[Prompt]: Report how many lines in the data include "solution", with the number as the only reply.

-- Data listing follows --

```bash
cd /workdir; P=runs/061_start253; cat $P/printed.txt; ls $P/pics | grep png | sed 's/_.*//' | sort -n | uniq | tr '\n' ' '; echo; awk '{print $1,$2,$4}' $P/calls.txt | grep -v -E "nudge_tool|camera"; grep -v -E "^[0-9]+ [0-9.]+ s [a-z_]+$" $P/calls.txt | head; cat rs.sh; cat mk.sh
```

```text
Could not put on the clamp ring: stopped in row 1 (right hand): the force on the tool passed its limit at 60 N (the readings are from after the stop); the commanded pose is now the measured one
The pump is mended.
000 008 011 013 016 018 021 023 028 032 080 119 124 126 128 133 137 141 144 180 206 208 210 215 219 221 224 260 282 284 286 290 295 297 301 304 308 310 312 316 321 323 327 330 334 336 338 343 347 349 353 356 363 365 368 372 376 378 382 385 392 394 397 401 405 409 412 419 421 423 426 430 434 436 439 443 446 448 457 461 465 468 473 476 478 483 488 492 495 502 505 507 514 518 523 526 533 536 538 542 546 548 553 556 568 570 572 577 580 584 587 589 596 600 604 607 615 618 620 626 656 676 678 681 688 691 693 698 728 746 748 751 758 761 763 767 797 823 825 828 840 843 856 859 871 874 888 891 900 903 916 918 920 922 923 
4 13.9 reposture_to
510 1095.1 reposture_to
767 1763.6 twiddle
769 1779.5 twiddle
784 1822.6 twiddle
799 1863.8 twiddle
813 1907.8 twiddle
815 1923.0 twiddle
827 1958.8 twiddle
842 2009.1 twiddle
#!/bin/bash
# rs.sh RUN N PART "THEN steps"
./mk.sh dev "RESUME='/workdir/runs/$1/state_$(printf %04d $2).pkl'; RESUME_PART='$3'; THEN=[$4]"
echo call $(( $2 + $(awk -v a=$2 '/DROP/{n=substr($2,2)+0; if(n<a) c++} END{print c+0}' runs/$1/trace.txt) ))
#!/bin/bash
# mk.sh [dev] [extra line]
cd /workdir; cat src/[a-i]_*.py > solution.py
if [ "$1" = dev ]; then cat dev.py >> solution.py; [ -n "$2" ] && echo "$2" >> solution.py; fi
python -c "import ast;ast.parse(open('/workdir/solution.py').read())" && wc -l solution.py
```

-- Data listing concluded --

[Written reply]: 3